Preparing for a hurricane is more than just last-minute modifications and taking temporary measures to protect lives and property. It requires complex long-term planning that examines nearly every aspect of a community, from establishing proper building codes to determining where developers can build homes and businesses.
“It’s about building capacity to look into the future to anticipate the risk and then be able to reduce your vulnerability and recover into healthier, less vulnerable and more equitable places rather than recover — but worse than before,” said Philip Berke, a research professor in Carolina’s Department of City and Regional Planning.
A new center, led by Berke, at Carolina’s Institute for the Environment is helping communities better prepare and plan for hurricanes and future risks posed by climate change. The Center for Resilient Communities and Environment will work with North Carolina communities to understand their vulnerability to natural stressors and help them develop strategies to strengthen their community’s resilience.
“This new center will provide critical information to improve decision making by all stakeholders,” said Mike Piehler, director of the UNC Institute for the Environment. “A community-based research approach, considering the social and natural systems as necessarily linked, will be the hallmark of this transdisciplinary effort.”
The center, which launched this spring, will pull together marine scientists, geographers, city planners and public health professionals to understand the new challenges climate change presents, and then translate that research directly to local governments to develop thorough long-term plans that will help communities adapt in the face of the increasing environmental threats.
That outreach and engagement with the communities are at the core of the center’s mission, said Berke.
“Our society is in a position of knowing more, but losing more. So, we don’t want to do research that can only be understood by the scientists and the engineers. We’re trying to provide the research so that it can be taken up at the local level,” he said. “Better hazard maps and more refined forecasts will be important, but they will not necessarily reduce damages unless data is translated in ways that equip people with knowledge they can use. We believe that we have to engage communities and work with them.”
Bringing the information to the communities can ultimately save lives and money by helping local officials develop thorough and coordinated local development plans that examine all planning sectors, including land use, economic development, affordable housing and transportation through the lens of environmental resiliency.
To lead the center in these efforts, Berke will draw on his years of experience helping communities evaluate and coordinate local plans that reduce risks from current natural hazards and future climate change through his Plan Integration for Resilience Scorecard project.
“Phil is an internationally renowned resilience researcher and problem-solver,” Piehler said. “He is an effective team builder and a fantastic colleague who makes everyone around him better. I am thrilled to have him leading this new center.”
With the Resilience Scorecard program, Berke and his students have worked with 14 cities around the world to break down the siloed plans from various community stakeholders and officials and work toward the singular goal of community resiliency. The project was developed with financial support from the National Science Foundation and the Department of Homeland Security’s Coastal Resilience Center, which is based at UNC-Chapel Hill.

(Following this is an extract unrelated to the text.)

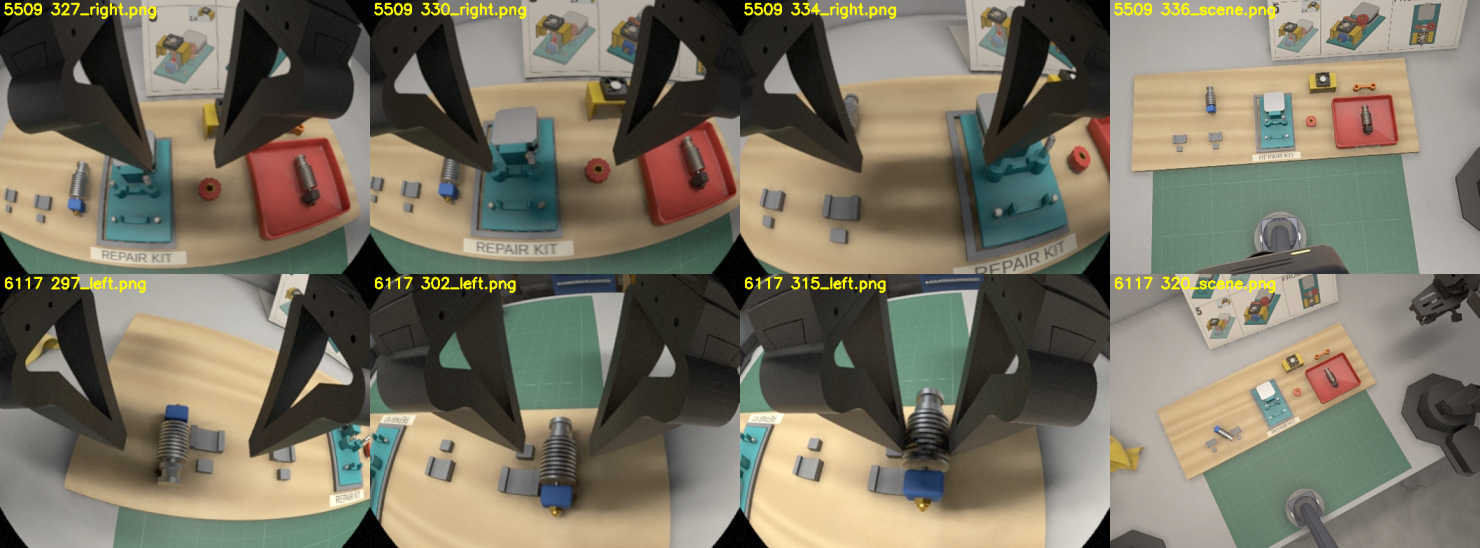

“We geographically stack the plans on top of each other, and we’re able to look at the neighborhood-scale where the plans work together and where they work against each other,” he said. “We want to be able to make plans to anticipate and collaborate and work together, but part of that planning is the implementation.”
Berke now plans to bring the same process to the Center for Resilient Communities and Environment to help North Carolina plan for the uncertainty of future hurricanes by assisting local officials on how to address vulnerabilities and adapt before it’s too late.
“You’re never going to be perfect, but you’re anticipating and trying to organize about how you might adapt and understand what kind of information, roles and responsibilities you need to make those adaptations,” he said. “That’s very hard to do in the middle of everything. If you’re taking ad hoc reactions, rather than proactively planning and managing, it’s a very different outcome that you’ll get.”